I’m going to try a systematic approach, so bear with me.
Right outside the office, the planting is getting some height from the bog sage, kangaroo paws, and Pennisetum ‘Skyrocket’ showing a few blooms way in the back.

 photo 1-P1010011.jpg

Using the bocconia as a reference point, swinging east, away from the office, the Crithmum maritimum, an almost succulent-like umbellifer, is in bloom at the base of the bocconia.
The grass in front of the crithmum, Pennisetum ‘Fairy Tails,’ is just getting started.

 photo 1-P1012674.jpg

Silvery plant to the right of P. ‘Fairy Tails’ is the Island Bristleweed, Hazardia detonsa, endemic to the Channel Islands off Ventura, Calif.
The tiny golden paint brush blooms are only interesting insofar as they elongate and further develop the plant’s architecture. I love the overall effect.

 photo 1-P1012679.jpg

Closeup of the crithmum

 photo 1-P1012715.jpg

Before leaving the office planting, I want to give a shout out to Calamintha ‘Montrose White.’ Frustratingly difficult to get a decent photo of the clouds of tiny white flowers.
But so cool and Grace Kelly elegant. The bees and I are wholly smitten. It is by far the best bee plant in the garden.

 photo 1-P1010018.jpg

A second clump of Glaucium grandiflorum has just started blooming behind the calamint.

 photo 1-P1012555.jpg

In the foreground of the first photo is this amazing, silver-leaved mat-grower whose name I never committed to memory. It may have once been known as a helichrysum. Hasn’t every silver plant?
Sold as a summer annual, it would be perennial here in zone 10. Even though planted spring/early summer during some easy-going temperatures, this one gave me the same trouble as Stachys ‘Bella Grigio.’
Both collapsed after a couple days in the ground. I pulled them out, set them in the shade, where they surprised me by fully recovering.
In both cases, the soil mix was incredibly fast draining. The heavier garden soil was wicking away all the moisture.
After recovery, the mat grower was moved back into the garden.
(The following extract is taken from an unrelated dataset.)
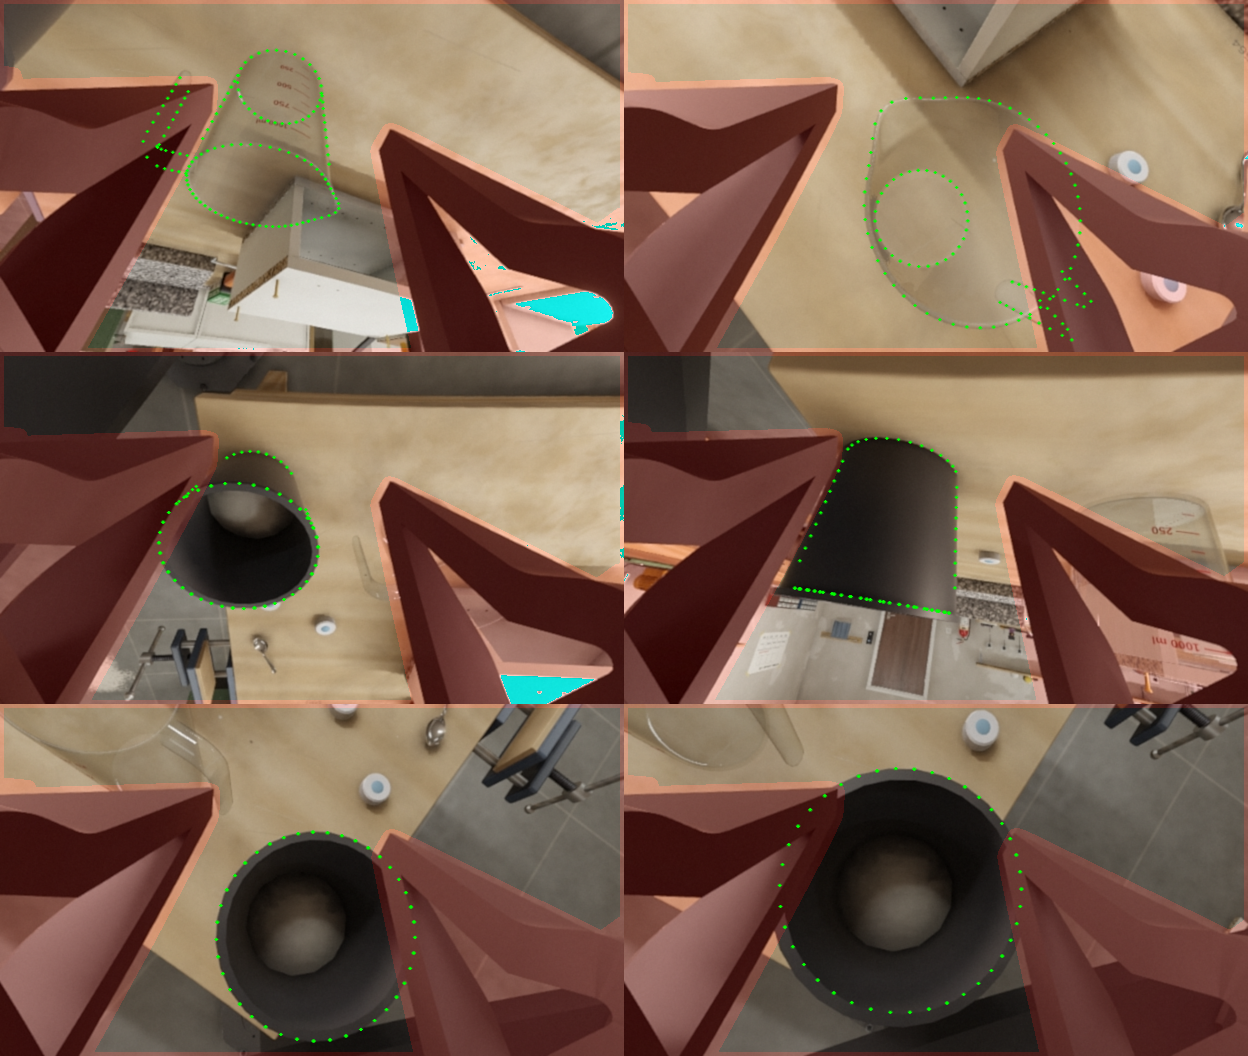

Some careful hand watering has helped to reveal its true and sturdy dry garden temperament.
(edited to add mat grower’s identity: Chrysocephalum aplicata. thanks, Hoov!)

 photo 1-P1012573.jpg

The stachys will reside in a container for summer, and if it makes it to fall I’ll reappraise options for a spot in the garden.
I asked the nurseryman if this stachys was the real deal, as in is it trustworthy enough for use in landscaping projects? He assured me that it was. I remain unconvinced.

 photo 1-P1010037_1.jpg

Still near the office, Agave ‘Mateo’ with the Crambe maritima (that never blooms), orange arctotis, Ricinus ‘New Zealand Purple,’ succulents, sideritis.

 photo 1-P1010041.jpg

Verbena bonariensis finds support among aloes and agaves — as do I!
(Okay, I’m officially ditching that impossible systematic approach now.)

 photo 1-P1010032.jpg

Penstemon ‘Enor’ had the usual problems with budworms blasting the flower buds before opening, but the wasps seem to have sorted it all out now.
My theory is whatever insecticide suppressant is in use at nurseries wears off soon after planting. As ever, I’m always thankful for parasitizing wasps and hungry birds.

 photo 1-P1010015_1.jpg

Origanum ‘Rosenkuppel’ in the center, with yarrow and agastache.

 photo 1-P1010030.jpg

Yesterday I took out the largest planting of this oregano to try out Sedum ‘Blue Pearl.’
The oregano is a demure evergreen mat all winter but leaps into alarmingly expansive growth in summer. It suffocated a grevillea and threatened to do the same to other neighbors.
Like first world problems, similarly, these issues get filed under small garden problems.

 photo 1-P1010029.jpg

Calamagrostis brachytricha has about five bloom stalks. Prefers moist soil, but okay on the drier side.

 photo 1-P1010016_1.jpg

Ruby grass, Melinus nerviglumis, was recently added to fill gaps where I took out a couple clumps of Elymus ‘Canyon Prince.’
I love the elymus, but it also needs a bigger garden to develop and play out its rhythms. And possibly a more wind-exposed site.
One clump of elymus tentatively remains.

 photo 1-P1010037.jpg

And yes, Margaret, there is a fast-blooming puya. Not the sexiest, but the quickest to bloom.
And Puya laxa’s very prickly leaves are like silvery tillandsias for full sun. It’s a notorious spreader, so it remains in a pot.
Since this photo, a navy-blue flower has opened, barely discernible in the overall scheme of things.
Even though it’s not one of the flamboyant turquoise beauties, I do appreciate the quickness to bloom, tall, stemmy structure, and the gorgeous leaves.

 photo 1-P1010035.jpg

Bulbine ‘Athena Compact Orange’ blooming through a carpet of horehound, Marrubium supinum.

 photo 1-P1010034.jpg

A second clump of bog sage mid garden with Verbena bonariensis. The black bumblebees and hummingbirds go for the bog sage, the butterflies favor the verbena.
The bog sage, Salvia uliginosa, has elbowed out Crocosmia ‘Solfatarre’ this summer, so there will be some shifting around this fall.

 photo 1-P1010024.jpg

Just giddy about summer-blooming Aloe ‘Cynthia Giddy’

 photo 1-P1010020.jpg

Possibly Aloe ‘Christmas Cheer’ giving off some July cheer too.

 photo 1-P1010016.jpg

Mid garden crescendo with Agastache ‘Blue Blazes,’ Achillea ‘Terra Cotta,’ eryngium, glaucium, oregano, verbena, anthemis, bog sage, melianthus.

 photo 1-P1010001.jpg

Indefatigable Gomphrena ‘Fireworks’ bulwarked by Senecio medley-woodii. Anthemis ‘Susannah Mitchell, kangaroo paws.
Berkheya purpurea obligingly keeps sending up one bloom truss after another.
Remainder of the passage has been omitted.